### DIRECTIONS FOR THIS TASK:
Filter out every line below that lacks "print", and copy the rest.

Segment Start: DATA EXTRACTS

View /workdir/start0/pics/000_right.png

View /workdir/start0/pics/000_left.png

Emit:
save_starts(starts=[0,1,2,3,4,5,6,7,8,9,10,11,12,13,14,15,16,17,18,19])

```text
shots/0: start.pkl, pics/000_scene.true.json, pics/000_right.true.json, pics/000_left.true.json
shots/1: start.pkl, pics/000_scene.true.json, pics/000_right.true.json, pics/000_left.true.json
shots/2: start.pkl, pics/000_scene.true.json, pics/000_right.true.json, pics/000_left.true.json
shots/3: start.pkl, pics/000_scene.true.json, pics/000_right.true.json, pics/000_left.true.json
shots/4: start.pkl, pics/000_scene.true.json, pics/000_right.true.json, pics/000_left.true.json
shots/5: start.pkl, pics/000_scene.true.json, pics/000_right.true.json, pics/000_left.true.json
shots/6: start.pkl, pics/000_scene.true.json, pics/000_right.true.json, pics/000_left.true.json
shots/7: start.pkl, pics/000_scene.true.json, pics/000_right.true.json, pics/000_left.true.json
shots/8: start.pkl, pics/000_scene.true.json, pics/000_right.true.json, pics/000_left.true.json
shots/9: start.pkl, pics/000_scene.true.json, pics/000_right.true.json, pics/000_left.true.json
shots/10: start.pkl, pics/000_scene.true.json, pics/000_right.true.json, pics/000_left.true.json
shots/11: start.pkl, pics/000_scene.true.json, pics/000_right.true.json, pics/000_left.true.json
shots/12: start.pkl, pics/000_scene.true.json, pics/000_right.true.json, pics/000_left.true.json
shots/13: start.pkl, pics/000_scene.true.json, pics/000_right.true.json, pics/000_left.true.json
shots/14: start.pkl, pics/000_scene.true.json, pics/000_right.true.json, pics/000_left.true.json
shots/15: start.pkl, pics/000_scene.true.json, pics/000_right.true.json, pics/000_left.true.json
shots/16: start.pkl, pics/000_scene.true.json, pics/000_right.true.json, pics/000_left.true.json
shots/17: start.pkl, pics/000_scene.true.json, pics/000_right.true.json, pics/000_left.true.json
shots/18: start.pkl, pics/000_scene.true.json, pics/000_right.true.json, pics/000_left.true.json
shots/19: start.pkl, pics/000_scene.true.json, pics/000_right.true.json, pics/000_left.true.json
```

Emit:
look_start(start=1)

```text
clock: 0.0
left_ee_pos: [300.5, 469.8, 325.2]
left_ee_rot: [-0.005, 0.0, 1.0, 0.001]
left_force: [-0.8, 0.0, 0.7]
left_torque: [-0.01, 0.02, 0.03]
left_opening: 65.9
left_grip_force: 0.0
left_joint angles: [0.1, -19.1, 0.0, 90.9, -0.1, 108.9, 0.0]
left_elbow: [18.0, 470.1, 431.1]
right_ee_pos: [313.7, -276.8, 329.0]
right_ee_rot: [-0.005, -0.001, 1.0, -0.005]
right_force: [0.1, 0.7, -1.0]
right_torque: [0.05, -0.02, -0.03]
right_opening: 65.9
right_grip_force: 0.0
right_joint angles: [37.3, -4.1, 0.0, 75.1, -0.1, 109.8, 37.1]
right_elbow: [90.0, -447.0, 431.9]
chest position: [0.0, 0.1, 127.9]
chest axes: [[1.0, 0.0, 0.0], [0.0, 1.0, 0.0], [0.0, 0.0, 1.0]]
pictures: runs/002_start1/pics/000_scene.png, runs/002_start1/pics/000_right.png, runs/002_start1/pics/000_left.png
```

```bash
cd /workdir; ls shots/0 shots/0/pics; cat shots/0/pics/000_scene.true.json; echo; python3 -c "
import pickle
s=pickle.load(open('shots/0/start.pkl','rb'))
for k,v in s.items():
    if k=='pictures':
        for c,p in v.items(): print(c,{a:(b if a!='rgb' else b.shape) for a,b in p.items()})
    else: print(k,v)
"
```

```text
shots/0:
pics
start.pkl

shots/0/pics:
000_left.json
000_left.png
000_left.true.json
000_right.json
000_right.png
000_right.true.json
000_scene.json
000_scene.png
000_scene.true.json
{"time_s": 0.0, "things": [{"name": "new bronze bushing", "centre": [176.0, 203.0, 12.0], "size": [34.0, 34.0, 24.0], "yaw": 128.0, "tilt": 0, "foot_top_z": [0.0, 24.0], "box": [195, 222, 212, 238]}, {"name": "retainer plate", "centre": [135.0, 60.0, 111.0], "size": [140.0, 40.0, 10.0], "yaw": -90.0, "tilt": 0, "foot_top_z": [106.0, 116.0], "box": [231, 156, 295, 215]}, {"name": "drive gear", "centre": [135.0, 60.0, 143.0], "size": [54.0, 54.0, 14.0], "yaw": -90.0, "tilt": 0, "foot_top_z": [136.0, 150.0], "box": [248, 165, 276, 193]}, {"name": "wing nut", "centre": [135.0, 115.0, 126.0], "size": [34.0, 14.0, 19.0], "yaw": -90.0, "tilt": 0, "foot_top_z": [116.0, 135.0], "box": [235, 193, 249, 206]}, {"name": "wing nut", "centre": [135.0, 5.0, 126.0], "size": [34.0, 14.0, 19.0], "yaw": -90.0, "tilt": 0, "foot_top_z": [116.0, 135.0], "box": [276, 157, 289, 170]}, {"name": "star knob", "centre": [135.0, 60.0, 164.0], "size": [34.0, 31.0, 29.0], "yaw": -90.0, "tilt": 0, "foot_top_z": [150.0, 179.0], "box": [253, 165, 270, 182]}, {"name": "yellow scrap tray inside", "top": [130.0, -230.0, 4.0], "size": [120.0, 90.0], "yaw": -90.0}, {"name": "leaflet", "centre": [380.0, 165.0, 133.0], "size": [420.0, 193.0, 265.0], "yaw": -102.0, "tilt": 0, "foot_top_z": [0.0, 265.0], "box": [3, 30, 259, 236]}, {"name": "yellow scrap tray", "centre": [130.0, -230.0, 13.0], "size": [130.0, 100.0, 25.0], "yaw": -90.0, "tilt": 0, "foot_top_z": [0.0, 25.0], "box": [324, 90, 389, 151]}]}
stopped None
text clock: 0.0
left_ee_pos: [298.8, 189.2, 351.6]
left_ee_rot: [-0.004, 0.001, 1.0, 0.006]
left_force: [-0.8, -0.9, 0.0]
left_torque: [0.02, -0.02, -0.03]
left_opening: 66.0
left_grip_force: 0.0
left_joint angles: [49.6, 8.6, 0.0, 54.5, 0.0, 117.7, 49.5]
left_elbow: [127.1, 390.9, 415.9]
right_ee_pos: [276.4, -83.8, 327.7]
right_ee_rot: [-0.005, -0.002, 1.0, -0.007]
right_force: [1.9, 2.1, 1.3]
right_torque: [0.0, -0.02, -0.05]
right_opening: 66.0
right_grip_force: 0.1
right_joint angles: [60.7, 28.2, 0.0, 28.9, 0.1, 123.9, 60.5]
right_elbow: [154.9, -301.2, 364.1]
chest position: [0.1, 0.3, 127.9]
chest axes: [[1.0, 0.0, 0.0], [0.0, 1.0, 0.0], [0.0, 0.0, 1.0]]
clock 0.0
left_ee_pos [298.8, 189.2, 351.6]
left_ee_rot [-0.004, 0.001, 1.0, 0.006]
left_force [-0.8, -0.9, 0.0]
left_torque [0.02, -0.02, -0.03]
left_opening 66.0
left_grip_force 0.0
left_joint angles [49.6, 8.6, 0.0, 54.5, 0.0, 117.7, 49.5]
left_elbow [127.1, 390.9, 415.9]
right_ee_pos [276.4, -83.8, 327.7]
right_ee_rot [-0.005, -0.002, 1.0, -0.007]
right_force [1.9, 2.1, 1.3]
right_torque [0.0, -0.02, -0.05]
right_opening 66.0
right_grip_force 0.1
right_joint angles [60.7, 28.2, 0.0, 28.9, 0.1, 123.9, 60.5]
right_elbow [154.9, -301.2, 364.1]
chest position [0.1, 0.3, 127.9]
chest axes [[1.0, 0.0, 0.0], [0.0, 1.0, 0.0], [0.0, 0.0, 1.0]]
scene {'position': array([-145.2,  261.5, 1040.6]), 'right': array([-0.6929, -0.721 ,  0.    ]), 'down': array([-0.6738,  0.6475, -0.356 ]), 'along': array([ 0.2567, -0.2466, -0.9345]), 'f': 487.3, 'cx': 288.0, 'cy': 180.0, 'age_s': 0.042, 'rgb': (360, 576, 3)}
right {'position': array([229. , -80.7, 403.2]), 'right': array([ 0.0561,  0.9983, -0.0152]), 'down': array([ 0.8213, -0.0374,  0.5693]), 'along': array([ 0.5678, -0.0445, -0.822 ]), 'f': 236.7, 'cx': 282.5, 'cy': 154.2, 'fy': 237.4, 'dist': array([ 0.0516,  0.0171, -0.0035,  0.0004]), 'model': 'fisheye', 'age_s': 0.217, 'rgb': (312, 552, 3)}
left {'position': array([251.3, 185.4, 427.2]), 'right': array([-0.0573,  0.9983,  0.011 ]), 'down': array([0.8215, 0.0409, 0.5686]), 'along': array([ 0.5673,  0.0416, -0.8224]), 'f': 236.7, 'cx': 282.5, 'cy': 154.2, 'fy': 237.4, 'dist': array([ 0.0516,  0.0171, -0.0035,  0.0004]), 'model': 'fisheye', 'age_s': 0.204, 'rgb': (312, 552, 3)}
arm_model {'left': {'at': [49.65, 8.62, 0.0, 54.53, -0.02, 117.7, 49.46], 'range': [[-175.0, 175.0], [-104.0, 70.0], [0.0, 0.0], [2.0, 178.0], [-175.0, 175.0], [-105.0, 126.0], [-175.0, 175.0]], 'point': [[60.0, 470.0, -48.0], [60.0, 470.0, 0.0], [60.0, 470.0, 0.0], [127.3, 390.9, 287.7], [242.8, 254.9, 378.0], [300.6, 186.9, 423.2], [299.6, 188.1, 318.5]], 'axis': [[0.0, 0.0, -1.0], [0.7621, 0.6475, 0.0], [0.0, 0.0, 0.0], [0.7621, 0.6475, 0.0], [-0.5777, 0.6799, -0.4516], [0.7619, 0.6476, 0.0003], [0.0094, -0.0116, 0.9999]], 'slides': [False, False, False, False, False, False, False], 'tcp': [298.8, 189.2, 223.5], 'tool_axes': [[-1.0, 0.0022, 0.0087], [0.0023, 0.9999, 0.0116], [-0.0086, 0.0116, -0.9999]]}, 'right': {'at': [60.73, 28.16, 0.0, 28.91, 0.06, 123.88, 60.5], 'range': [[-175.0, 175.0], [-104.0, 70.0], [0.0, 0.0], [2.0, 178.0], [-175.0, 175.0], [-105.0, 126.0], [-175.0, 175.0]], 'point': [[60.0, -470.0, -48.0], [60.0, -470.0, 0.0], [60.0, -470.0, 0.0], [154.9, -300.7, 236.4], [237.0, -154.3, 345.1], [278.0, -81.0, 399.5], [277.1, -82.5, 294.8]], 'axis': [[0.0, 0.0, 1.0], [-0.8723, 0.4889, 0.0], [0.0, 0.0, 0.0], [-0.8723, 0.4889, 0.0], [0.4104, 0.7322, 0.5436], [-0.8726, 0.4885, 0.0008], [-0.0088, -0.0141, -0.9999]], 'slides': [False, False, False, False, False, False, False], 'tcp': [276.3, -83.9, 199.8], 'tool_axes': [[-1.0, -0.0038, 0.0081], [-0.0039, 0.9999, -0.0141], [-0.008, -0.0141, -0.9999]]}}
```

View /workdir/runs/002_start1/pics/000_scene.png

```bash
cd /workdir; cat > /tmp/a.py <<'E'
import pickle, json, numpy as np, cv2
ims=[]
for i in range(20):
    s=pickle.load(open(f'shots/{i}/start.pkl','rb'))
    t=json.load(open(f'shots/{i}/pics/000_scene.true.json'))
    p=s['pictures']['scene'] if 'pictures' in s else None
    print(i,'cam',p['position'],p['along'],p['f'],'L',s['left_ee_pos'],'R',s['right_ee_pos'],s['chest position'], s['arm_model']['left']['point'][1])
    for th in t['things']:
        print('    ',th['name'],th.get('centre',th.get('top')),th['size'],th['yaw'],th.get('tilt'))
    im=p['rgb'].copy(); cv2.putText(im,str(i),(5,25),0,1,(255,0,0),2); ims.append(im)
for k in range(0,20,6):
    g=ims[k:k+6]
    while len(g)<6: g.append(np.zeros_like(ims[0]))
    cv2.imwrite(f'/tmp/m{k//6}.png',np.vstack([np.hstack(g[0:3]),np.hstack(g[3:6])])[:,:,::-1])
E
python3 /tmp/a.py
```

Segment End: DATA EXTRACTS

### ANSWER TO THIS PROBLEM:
        for c,p in v.items(): print(c,{a:(b if a!='rgb' else b.shape) for a,b in p.items()})
    else: print(k,v)
    print(i,'cam',p['position'],p['along'],p['f'],'L',s['left_ee_pos'],'R',s['right_ee_pos'],s['chest position'], s['arm_model']['left']['point'][1])
        print('    ',th['name'],th.get('centre',th.get('top')),th['size'],th['yaw'],th.get('tilt'))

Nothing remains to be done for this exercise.